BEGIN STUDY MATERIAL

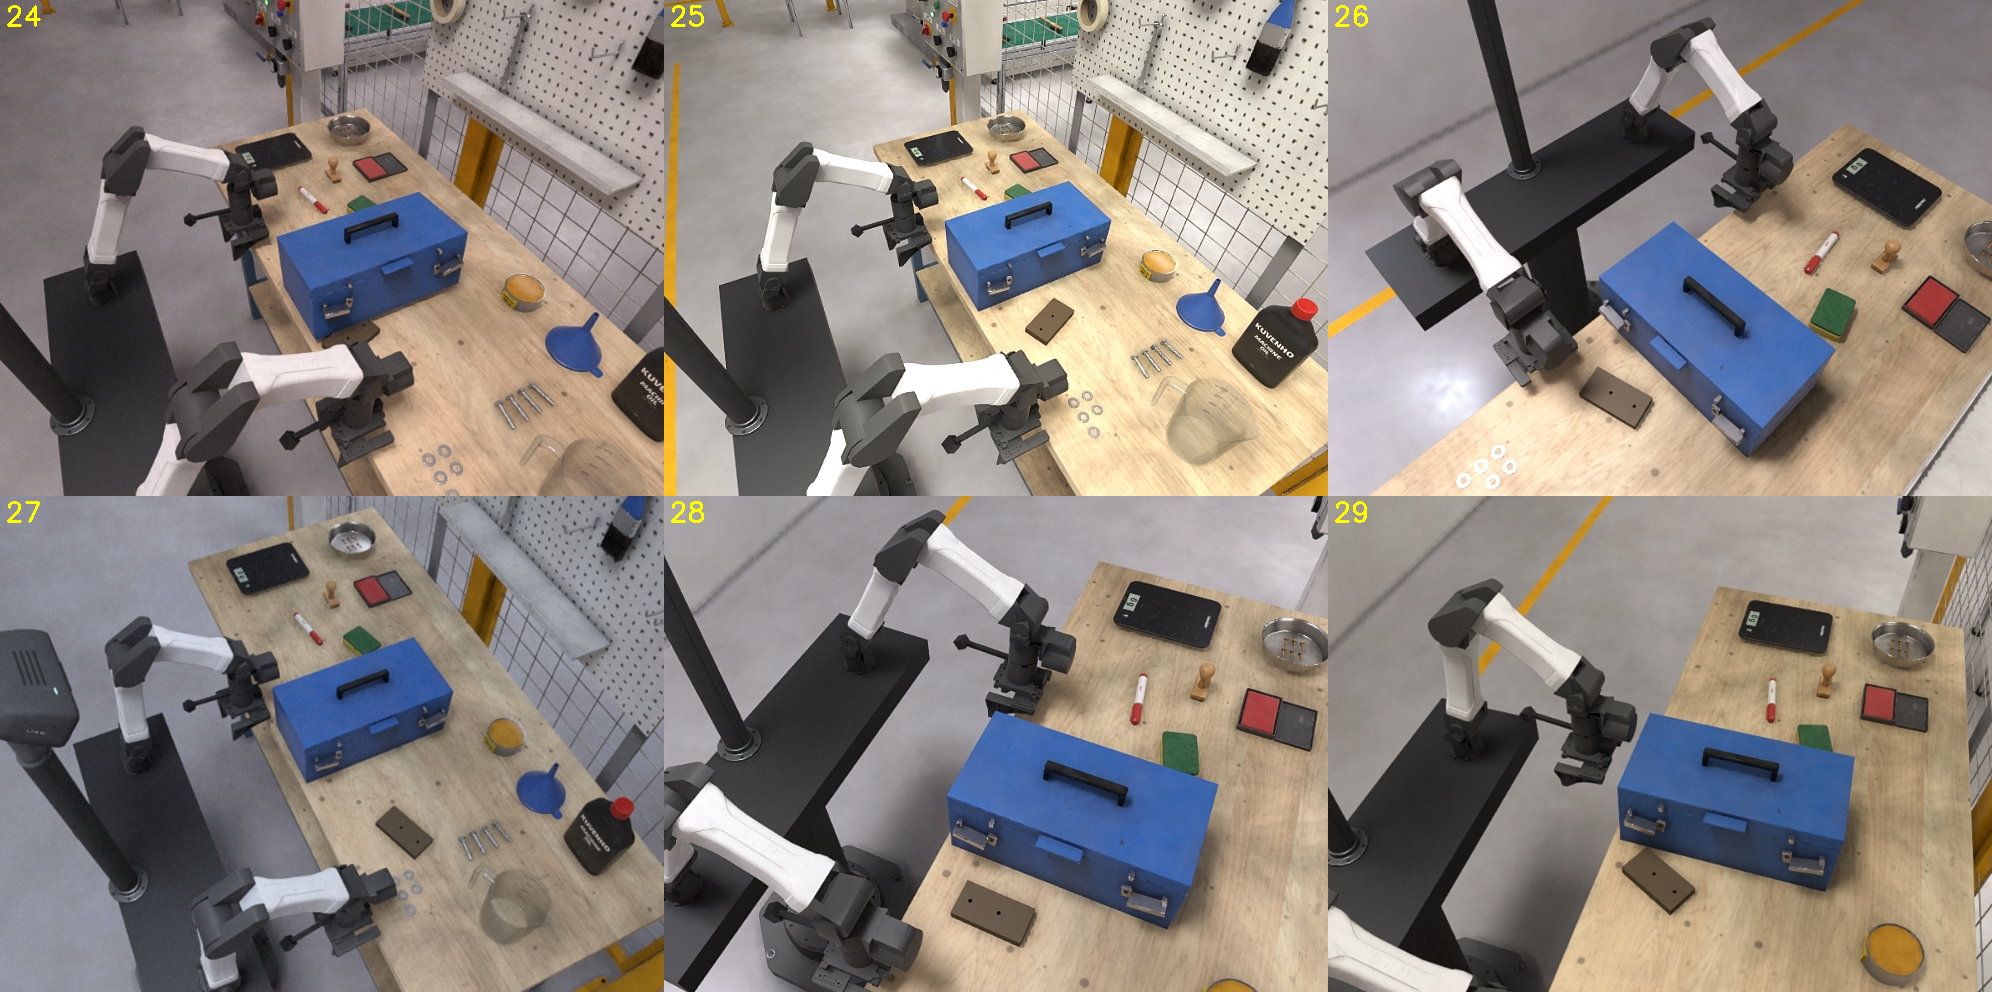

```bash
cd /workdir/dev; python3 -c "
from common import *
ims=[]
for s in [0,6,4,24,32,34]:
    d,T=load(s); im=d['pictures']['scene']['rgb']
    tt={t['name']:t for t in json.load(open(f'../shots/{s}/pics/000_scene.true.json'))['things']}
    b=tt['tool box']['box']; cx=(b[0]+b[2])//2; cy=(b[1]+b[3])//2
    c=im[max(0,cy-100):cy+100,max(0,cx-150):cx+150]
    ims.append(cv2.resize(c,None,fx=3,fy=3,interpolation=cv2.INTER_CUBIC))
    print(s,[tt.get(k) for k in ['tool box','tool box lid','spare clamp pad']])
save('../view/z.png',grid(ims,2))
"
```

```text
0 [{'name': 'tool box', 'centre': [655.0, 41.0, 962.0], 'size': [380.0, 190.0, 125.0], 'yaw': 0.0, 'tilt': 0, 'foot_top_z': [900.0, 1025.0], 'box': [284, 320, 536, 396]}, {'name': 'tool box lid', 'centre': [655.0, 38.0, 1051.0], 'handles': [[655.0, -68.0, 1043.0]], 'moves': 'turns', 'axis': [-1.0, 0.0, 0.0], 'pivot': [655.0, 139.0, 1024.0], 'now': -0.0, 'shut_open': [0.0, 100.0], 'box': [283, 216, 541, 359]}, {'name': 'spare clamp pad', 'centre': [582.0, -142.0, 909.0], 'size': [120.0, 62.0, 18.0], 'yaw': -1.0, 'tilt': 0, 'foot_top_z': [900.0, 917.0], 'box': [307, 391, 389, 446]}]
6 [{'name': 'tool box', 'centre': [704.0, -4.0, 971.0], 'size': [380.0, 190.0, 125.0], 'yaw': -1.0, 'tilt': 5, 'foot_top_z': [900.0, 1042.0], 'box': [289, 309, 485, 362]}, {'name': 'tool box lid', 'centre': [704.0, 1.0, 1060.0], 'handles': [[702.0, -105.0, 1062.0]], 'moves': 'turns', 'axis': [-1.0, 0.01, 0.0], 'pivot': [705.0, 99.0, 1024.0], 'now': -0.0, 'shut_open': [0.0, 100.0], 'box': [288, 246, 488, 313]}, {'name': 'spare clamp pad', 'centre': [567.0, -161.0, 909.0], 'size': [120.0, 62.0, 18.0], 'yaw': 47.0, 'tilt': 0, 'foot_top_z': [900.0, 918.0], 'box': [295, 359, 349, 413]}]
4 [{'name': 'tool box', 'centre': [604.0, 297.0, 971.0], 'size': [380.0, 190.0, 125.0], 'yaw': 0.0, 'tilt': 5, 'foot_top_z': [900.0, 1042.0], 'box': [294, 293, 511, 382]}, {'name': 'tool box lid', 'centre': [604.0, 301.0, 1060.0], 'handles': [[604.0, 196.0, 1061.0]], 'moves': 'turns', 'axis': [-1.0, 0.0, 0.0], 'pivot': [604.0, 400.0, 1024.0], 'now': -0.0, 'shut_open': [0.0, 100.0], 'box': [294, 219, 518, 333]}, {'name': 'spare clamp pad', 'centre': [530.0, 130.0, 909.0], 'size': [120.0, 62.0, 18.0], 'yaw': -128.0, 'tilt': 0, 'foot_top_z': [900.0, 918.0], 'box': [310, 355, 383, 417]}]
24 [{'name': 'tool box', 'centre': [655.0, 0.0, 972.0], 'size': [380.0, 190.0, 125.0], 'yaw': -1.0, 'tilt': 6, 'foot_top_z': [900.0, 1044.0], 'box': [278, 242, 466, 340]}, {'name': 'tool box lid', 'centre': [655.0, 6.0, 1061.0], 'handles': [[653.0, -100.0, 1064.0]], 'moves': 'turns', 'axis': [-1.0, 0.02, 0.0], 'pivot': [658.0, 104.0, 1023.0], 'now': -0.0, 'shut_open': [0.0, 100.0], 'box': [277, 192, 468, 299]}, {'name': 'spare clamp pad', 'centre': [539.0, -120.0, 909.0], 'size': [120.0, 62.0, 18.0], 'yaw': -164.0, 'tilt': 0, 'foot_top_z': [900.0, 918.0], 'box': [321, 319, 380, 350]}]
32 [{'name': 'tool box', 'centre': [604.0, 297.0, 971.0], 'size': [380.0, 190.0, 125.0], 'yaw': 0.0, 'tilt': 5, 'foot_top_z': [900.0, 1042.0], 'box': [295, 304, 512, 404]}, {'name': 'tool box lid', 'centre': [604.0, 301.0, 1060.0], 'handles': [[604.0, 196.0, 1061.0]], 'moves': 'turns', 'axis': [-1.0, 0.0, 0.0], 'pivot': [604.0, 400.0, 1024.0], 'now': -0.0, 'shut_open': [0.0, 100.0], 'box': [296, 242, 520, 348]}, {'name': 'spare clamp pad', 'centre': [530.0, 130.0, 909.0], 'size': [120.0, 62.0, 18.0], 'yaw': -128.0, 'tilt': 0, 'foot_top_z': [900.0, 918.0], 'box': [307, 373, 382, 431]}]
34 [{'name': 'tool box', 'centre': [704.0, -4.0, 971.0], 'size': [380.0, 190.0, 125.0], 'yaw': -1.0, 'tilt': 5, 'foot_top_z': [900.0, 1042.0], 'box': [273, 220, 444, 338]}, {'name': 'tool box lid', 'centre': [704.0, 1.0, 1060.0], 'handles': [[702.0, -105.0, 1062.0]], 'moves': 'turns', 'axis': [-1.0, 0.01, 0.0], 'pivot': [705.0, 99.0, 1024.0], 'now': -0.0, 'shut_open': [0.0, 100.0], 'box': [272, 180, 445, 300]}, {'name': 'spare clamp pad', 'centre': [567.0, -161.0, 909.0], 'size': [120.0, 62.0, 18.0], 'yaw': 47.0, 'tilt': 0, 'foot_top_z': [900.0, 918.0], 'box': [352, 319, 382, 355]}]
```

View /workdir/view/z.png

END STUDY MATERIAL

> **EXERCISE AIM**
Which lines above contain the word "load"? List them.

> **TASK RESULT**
    d,T=load(s); im=d['pictures']['scene']['rgb']
    tt={t['name']:t for t in json.load(open(f'../shots/{s}/pics/000_scene.true.json'))['things']}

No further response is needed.